肺がんにおける珍しいが臨床的に実用的なEGFR変異を示す非定型液滴デジタルポリメラーゼ連鎖反応パターン

コンテキスト：：液滴デジタルポリメラーゼ連鎖反応（DDPCR）は、非小細胞肺癌の一般的な病原性EGFR変異を検出する敏感な方法です。標的アッセイはそれらを検出するように特異的に設計されていませんが、珍しいEGFR変異は標的療法への反応に関連しています。 目的。—：珍しいが臨床的に実行可能なEGFR変異に対応する非定型DDPCRパターンを説明する。 設計。—：ターゲットを絞った次世代シーケンスを受けた1134連続の非小細胞肺がんのコホートがレビューされました。プローブ結合部位を含む珍しいEGFR変異は、DDPCRによって評価されました。 結果。—：1134の癌（22.5％）のうち255が病原性EGFR変異を抱いています。255の86（72.9％）には、DDPCRによって検出用に設計された標準的なEGFR Exon 19の削除またはExon 21 p.l858Rバリアントがありました。255症例のうち25症例（9.8％）は、プローブ結合部位内で珍しいEGFR変異を抱えていました。これには、エクソン19とエクソン21の両方で並行していない変異がある1つのケースが含まれます。EGFR Exon 19置換p.l747p（n = 3）およびp.l747a（n = 1）、EGFR p.l858r（n = 5）、egfr exon 21置換p.k860i（n = 1）およびp.l861q（n = 9）、およびegfr p。[l858r; k860i]（n = 1）。液滴デジタルポリメラーゼ連鎖反応は、これらの珍しいバリアントのそれぞれに対して非定型だが再現可能なシグナルを生成しました。 結論。—：症状のない病原性EGFRバリアントの液滴デジタルポリメラーゼ連鎖反応分析は、ユニークで再現可能な結果をもたらす可能性があります。EGFR DDPCR検査における非定型パターンの認識は、非小細胞肺癌患者の確認的な分子検査を促し、適切な標的療法選択を促進することができます。

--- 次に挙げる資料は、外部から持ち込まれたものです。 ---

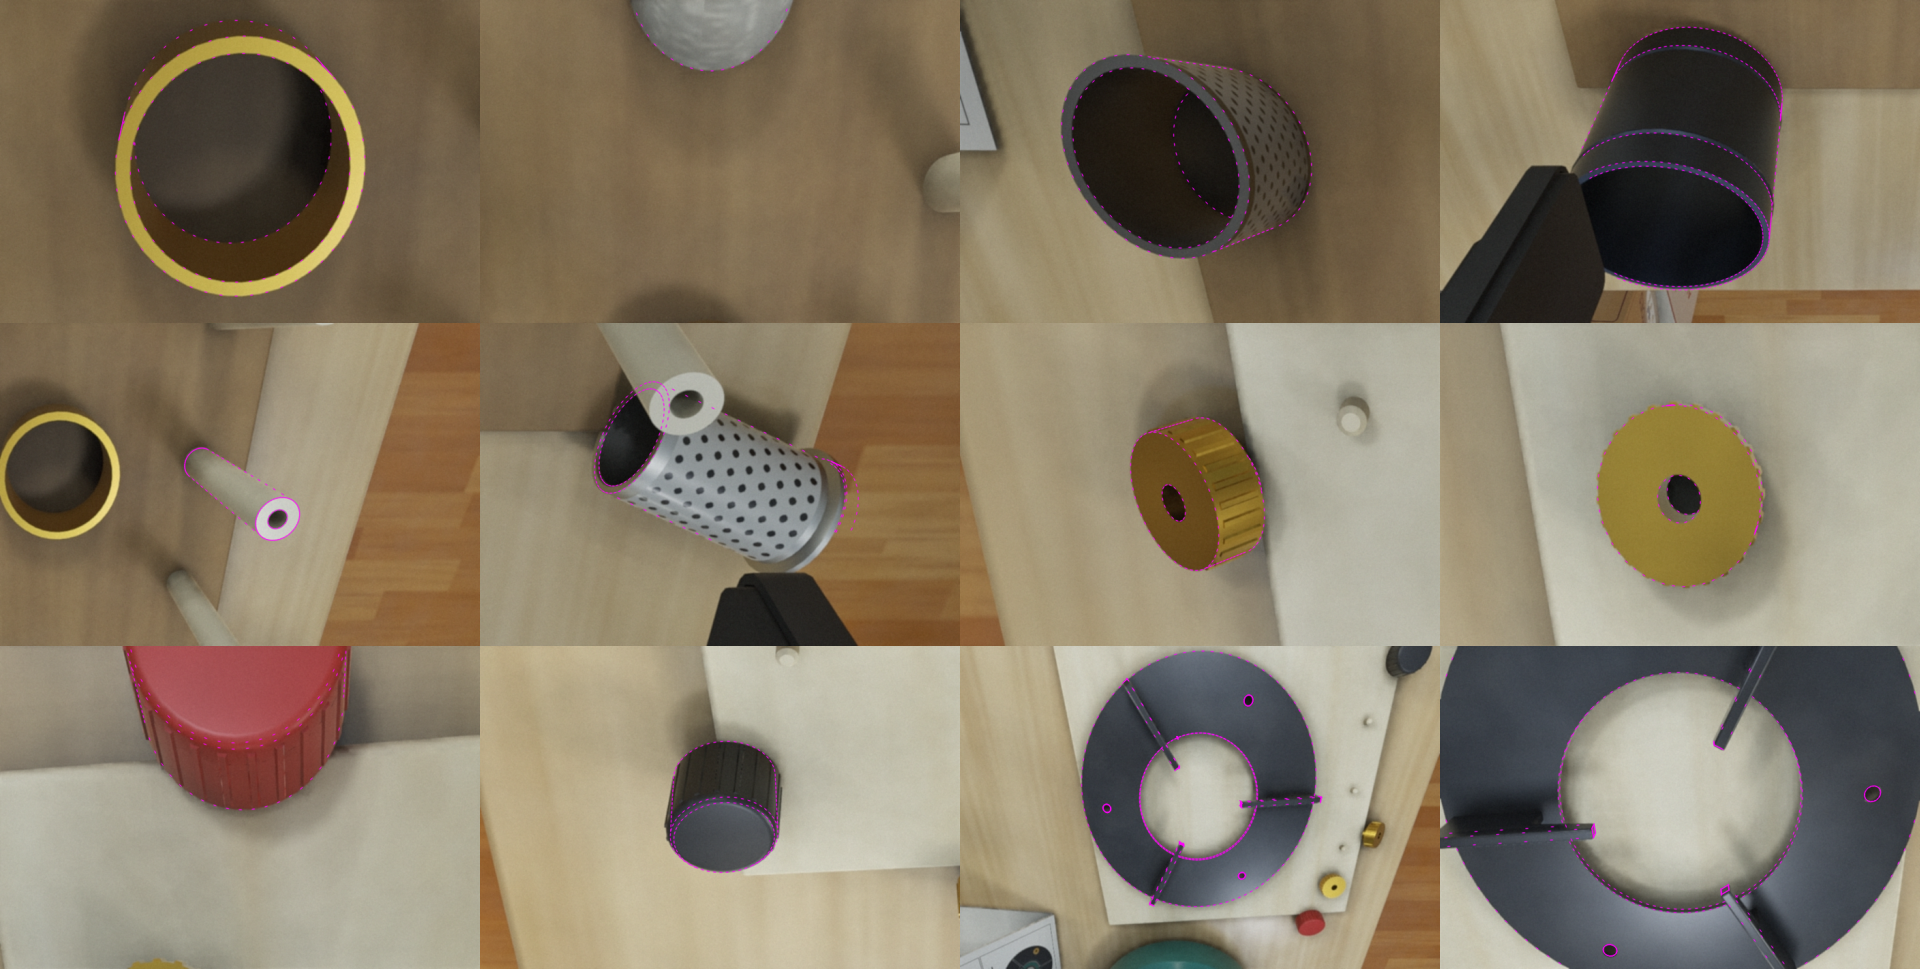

CONTEXT.—: Droplet digital polymerase chain reaction (ddPCR) is a sensitive method to detect common pathogenic EGFR mutations in non-small cell lung cancer. Although targeted assays have not been specifically designed to detect them, uncommon EGFR mutations have been linked to response to targeted therapy. OBJECTIVE.—: To describe atypical ddPCR patterns that correspond to uncommon but clinically actionable EGFR mutations. DESIGN.—: A cohort of 1134 consecutive non-small cell lung cancers that underwent targeted next-generation sequencing was reviewed. Uncommon EGFR mutations involving probe binding sites were evaluated by ddPCR. RESULTS.—: Two hundred fifty-five of 1134 cancers (22.5%) harbored pathogenic EGFR mutations. One hundred eighty-six of 255 (72.9%) had canonical EGFR exon 19 deletion or exon 21 p.L858R variants designed for detection by ddPCR. An additional 25 of 255 cases (9.8%) had uncommon EGFR mutations within the probe-binding site, including one case with concurrent uncommon mutations in both exon 19 and exon 21. These mutations included uncommon EGFR exon 19 deletions (n = 6), EGFR exon 19 substitutions p.L747P (n = 3) and p.L747A (n = 1), dinucleotide substitutions leading to EGFR p.L858R (n = 5), EGFR exon 21 substitutions p.K860I (n = 1) and p.L861Q (n = 9), and EGFR p.[L858R;K860I] (n = 1). Droplet digital polymerase chain reaction generated atypical but reproducible signal for each of these uncommon variants. CONCLUSIONS.—: Droplet digital polymerase chain reaction analysis of uncommon pathogenic EGFR variants can yield unique and reproducible results. Recognition of atypical patterns in EGFR ddPCR testing can prompt confirmatory molecular testing and aid appropriate targeted therapy selection for patients with non-small cell lung cancer.